I was checking out Machine Learning with differential privacy in Tensor Flow in http://www.cleverhans.io/privacy/2019/03/26/machine-learning-with-differential-privacy-in-tensorflow.html

Differential Privacy is a framework for measuring the privacy guarantees provided by an algorithm. Through the lens of differential privacy, we can design machine learning algorithms that responsibly train models on private data. Learning with differential privacy provides provable guarantees of privacy, mitigating the risk of exposing sensitive training data in machine learning.

A model trained with differential privacy should not be affected by any single training example, or small set of training examples, in its data set. If a single training point does not affect the outcome of learning, the information contained in that training point cannot be memorized and the privacy of the individual who contributed this data point to our dataset is respected.

I took simple CNN code to identify MNIST database of handwritten digits using Gradient Descent Optimizer. (iPython Notebook link SimpleMnistWithoutDifferentialPrivacy.ipynb). Also I have used DP Gradient Descent Gaussian Optimizer and random noise which is a slightly modified code of what is given in tensor flow examples. (iPython Notebook link Classification_Privacy.ipynb). And then I have compared the two.

Time

Training images are 60,000 each of size 28x28x1.

Time taken to train normal in 240 epochs : 98 seconds

Time taken to train with Differential Policy in 240 epochs : 106 seconds

Around 8% more time is taken to train the images.

Accuracy and Loss

The basic idea is to use differentially private stochastic gradient descent (DP-SGD), is to modify the gradients used in stochastic gradient descent (SGD).
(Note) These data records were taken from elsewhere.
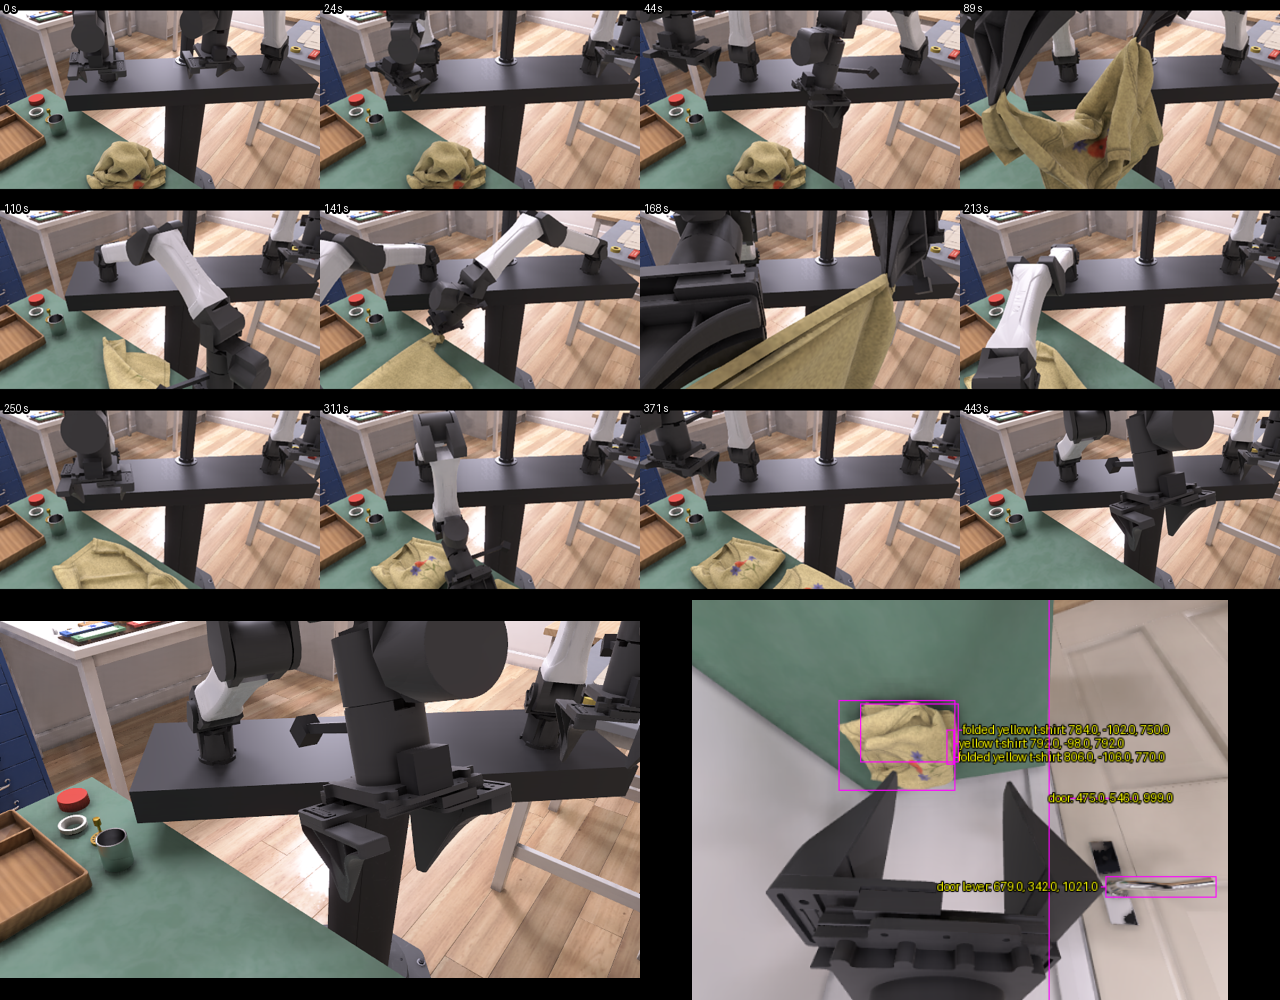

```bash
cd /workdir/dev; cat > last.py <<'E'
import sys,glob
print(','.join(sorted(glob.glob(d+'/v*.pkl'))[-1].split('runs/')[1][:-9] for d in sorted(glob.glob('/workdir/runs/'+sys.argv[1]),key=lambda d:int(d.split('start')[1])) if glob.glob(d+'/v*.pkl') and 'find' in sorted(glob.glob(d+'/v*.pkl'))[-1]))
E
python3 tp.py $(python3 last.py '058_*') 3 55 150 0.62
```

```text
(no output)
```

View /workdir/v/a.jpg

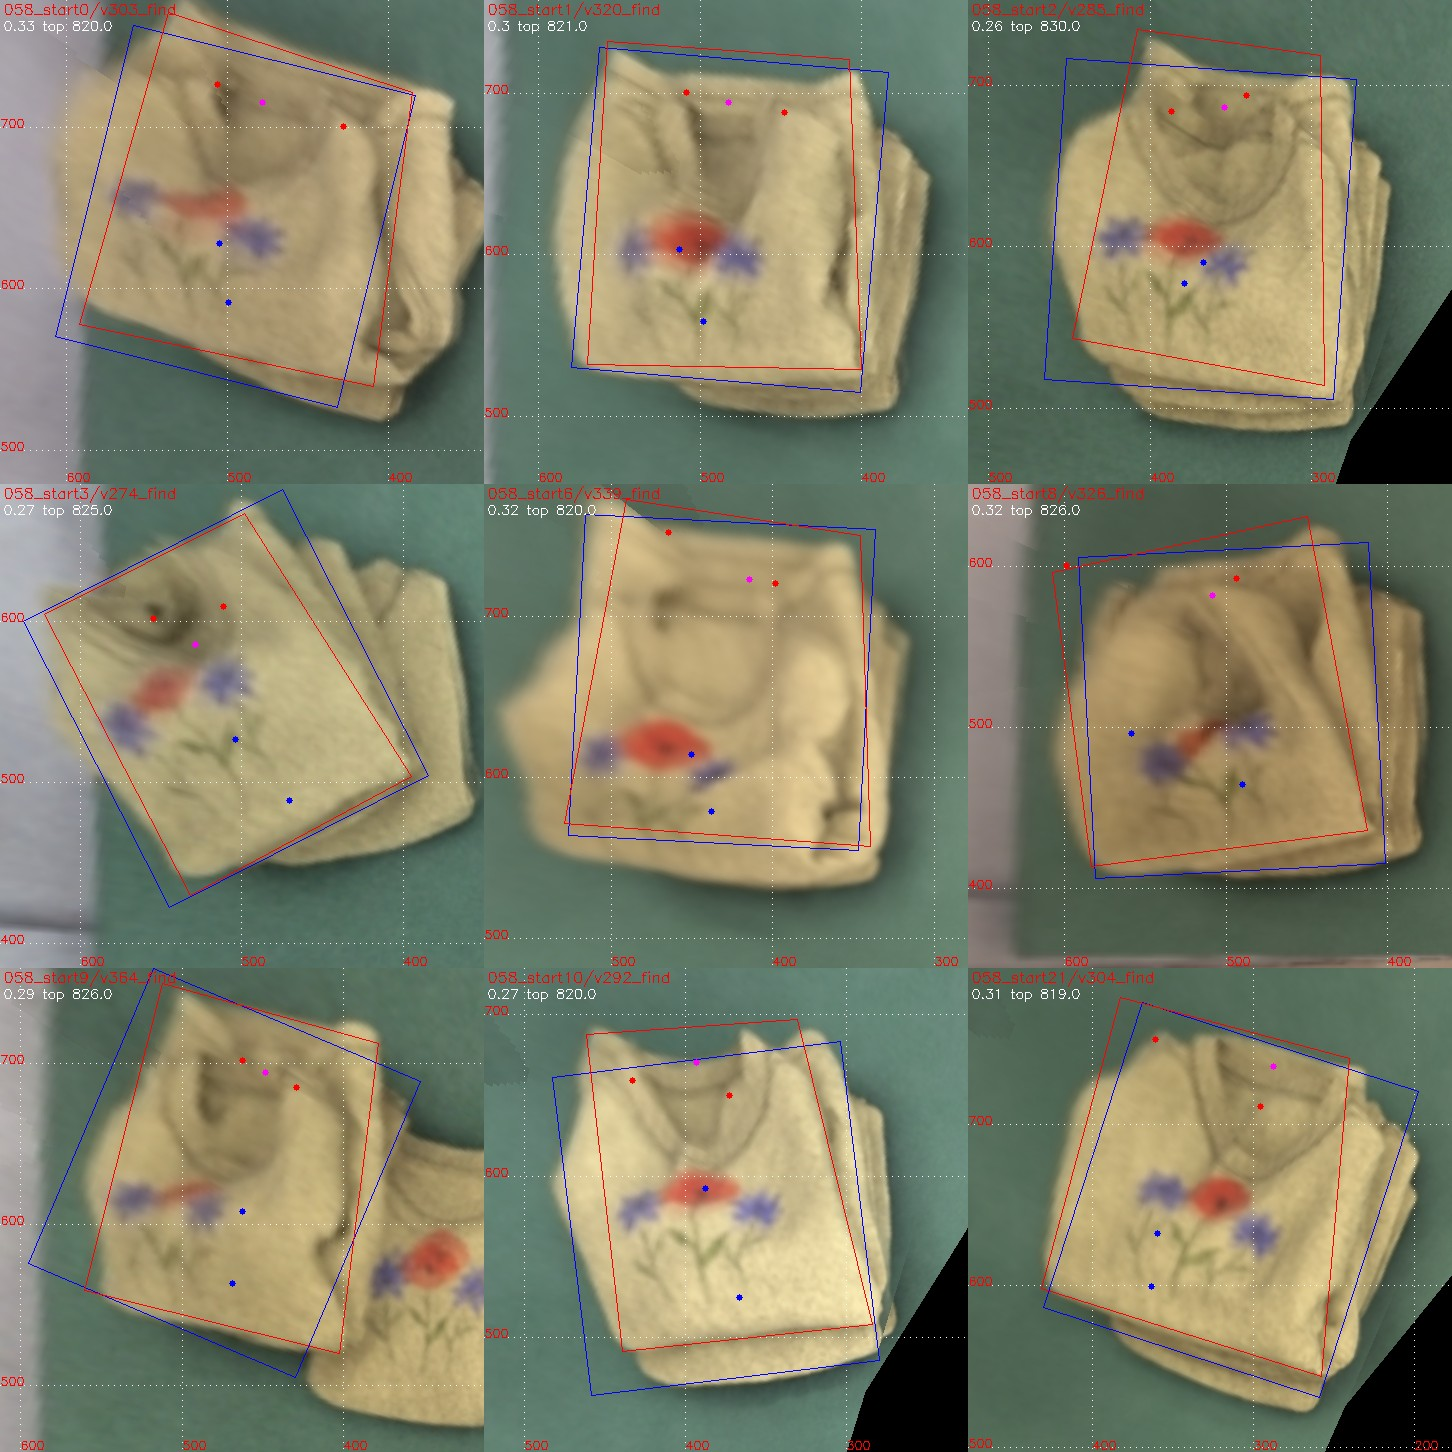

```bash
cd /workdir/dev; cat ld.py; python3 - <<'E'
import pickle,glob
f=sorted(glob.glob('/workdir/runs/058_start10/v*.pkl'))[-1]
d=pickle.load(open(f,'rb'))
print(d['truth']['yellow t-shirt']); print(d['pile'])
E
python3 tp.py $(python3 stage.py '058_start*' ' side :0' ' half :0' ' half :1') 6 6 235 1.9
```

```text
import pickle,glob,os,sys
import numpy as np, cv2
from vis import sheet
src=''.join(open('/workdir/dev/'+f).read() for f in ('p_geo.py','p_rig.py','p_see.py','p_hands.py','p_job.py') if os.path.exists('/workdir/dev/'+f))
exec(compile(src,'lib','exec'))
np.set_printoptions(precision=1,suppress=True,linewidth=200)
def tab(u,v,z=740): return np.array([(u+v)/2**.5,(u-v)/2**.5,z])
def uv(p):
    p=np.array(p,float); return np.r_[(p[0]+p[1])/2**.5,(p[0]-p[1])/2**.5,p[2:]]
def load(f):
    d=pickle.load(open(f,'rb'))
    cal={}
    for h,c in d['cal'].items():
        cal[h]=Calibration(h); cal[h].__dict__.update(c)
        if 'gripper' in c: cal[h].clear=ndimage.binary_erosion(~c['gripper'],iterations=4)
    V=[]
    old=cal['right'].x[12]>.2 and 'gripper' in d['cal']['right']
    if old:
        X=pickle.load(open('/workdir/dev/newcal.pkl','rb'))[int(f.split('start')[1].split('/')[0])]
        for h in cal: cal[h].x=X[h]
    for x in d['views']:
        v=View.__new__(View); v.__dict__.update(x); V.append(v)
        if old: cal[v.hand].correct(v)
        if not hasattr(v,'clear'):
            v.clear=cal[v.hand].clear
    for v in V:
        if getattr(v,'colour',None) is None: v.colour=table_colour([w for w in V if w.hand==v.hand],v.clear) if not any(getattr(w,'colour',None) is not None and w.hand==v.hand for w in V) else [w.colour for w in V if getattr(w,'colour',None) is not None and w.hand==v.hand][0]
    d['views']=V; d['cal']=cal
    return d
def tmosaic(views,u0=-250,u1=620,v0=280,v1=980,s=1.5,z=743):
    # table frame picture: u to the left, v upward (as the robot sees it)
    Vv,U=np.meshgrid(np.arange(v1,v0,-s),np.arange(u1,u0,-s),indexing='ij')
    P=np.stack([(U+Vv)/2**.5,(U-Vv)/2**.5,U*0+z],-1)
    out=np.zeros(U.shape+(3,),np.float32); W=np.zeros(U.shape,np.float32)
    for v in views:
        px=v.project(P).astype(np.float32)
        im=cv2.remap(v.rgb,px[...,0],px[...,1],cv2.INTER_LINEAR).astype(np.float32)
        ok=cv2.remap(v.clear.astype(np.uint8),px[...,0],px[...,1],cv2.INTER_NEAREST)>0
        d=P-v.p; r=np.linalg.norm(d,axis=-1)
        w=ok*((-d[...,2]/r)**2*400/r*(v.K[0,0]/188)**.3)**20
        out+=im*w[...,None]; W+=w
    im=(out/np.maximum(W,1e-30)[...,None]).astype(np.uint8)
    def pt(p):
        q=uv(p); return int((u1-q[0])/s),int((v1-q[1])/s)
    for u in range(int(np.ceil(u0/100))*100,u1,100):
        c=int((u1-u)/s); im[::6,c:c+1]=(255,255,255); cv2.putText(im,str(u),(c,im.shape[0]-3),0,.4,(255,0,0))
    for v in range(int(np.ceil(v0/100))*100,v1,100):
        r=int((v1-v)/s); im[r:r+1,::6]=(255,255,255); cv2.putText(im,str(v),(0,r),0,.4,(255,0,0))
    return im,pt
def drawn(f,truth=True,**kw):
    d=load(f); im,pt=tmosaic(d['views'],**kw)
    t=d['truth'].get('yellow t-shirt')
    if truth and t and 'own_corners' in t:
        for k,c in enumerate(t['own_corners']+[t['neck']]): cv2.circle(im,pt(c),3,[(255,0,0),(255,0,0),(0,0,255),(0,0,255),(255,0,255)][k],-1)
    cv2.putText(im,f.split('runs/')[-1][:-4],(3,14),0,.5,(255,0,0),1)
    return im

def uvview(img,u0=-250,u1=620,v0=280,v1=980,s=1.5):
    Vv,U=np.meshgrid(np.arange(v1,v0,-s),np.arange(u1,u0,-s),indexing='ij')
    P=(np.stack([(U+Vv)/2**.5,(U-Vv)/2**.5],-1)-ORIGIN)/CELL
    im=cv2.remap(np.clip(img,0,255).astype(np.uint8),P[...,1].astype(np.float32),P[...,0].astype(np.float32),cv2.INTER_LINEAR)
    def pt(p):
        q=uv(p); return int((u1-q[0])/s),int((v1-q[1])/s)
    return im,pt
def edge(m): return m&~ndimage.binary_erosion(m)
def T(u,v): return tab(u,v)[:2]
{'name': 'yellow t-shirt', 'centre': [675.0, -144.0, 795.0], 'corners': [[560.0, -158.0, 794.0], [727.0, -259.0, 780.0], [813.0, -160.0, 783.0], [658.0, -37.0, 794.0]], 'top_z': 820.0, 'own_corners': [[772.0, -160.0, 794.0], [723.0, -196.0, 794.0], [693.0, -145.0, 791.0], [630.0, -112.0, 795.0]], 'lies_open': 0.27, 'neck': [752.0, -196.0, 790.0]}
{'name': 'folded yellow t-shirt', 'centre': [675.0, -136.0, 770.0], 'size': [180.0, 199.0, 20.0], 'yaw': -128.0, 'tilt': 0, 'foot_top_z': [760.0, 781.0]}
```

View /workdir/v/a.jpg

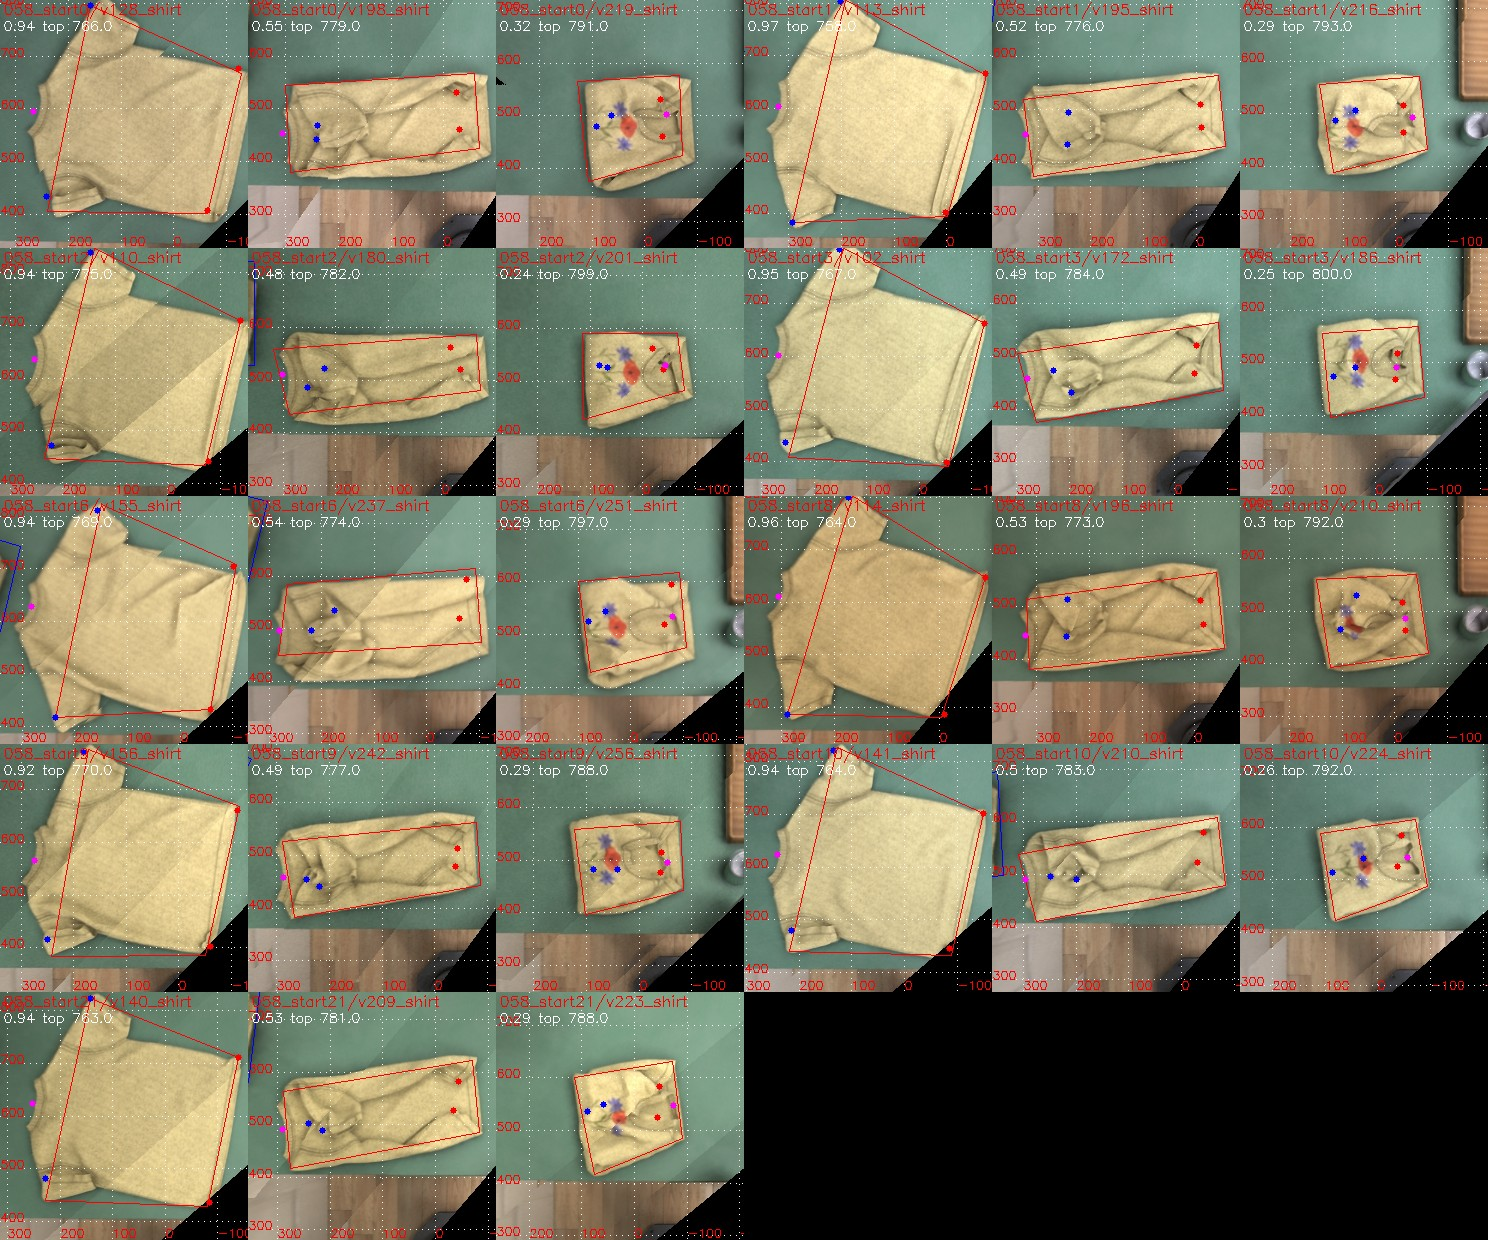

Models trained with DP-SGD provide provable differential privacy guarantees for their input data. There are two modifications made to the vanilla SGD algorithm:

• First, the sensitivity of each gradient needs to be bounded. In other words, we need to limit how much each individual training point sampled in a mini-batch can influence gradient computations and the resulting updates applied to model parameters. This can be done by clipping each gradient computed on each training point.

• Random noise is sampled and added to the clipped gradients to make it statistically impossible to know whether or not a particular data point was included in the training dataset by comparing the updates SGD applies when it operates with or without this particular data point in the training dataset.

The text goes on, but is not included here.